Consistent and Stable Meshfree Galerkin Methods Using The Virtual Element Decomposition

A talk given by A. Ortiz-Bernardin at POEMS 2017: Workshop on Polytopal Element Methods in Mathematics and Engineering, July 6, 2017, Milan, Italy.

Consistent and Stable Meshfree Galerkin Methods Using The Virtual Element Decomposition

 

Alejandro Ortiz-Bernardin

Department of Mechanical Engineering, University of Chile

Av. Beauchef 851, Santiago, 8370456, Chile

aortizb@ing.uchile.cl

ABSTRACT

In the numerical solution of partial differential equations, meshfree Galerkin methods are numerical methods that use a cloud of nodes for domain discretization. Smooth nonpolynomial basis functions are constructed using this nodal discretization.

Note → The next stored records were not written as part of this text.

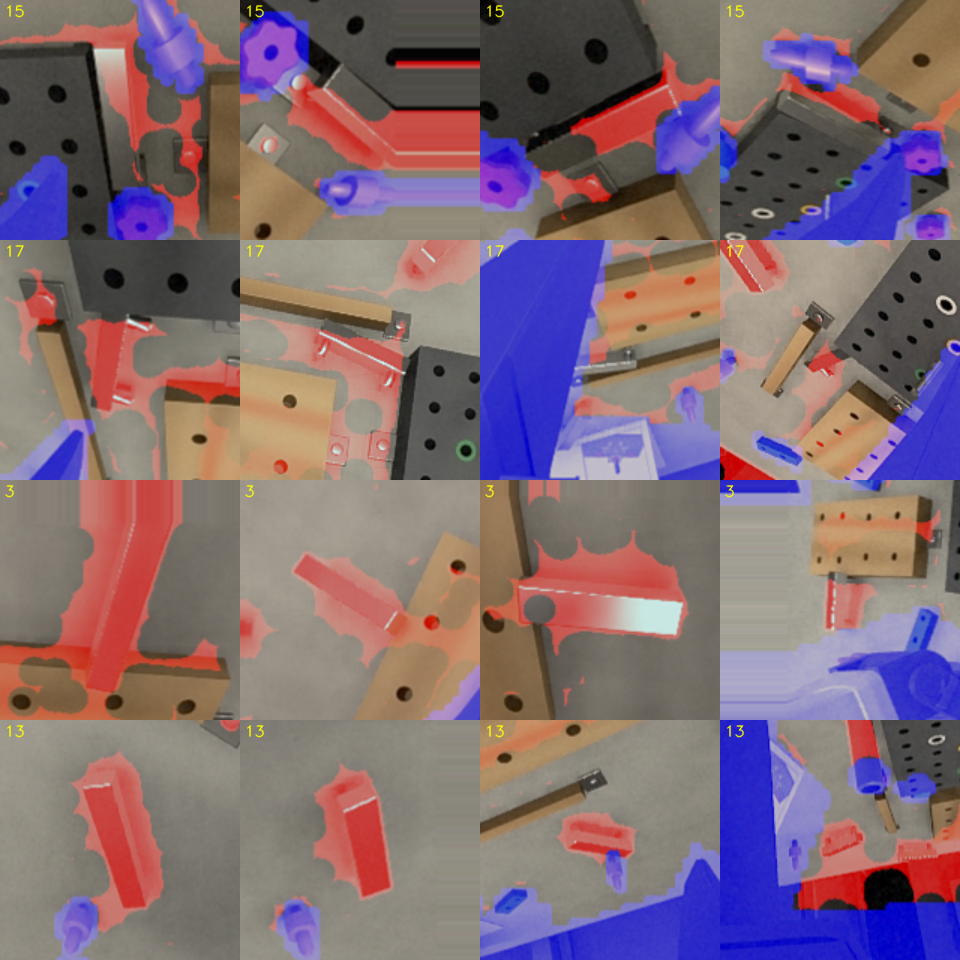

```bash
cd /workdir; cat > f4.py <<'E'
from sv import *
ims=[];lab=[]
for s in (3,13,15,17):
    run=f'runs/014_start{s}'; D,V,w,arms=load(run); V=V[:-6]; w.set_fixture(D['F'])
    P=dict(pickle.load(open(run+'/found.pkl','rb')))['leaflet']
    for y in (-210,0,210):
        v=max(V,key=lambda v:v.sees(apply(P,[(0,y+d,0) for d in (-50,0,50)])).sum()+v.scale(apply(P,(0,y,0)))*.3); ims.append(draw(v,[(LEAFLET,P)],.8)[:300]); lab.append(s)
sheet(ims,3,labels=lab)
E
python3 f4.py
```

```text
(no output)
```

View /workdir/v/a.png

Even though these methods do not need an underlying mesh structure for construction of the nodal basis functions, they require a background mesh to perform the numerical integration of the Galerkin weak form integrals. Due to the nonpolynomial character of the meshfree nodal basis functions, there exist inaccuracies in the numerical integration, which affects the consistency and stability of the method. This talk summarizes current developments in meshfree Galerkin methods that use the mathematical framework of the virtual element method to tackle the numerical integration issue.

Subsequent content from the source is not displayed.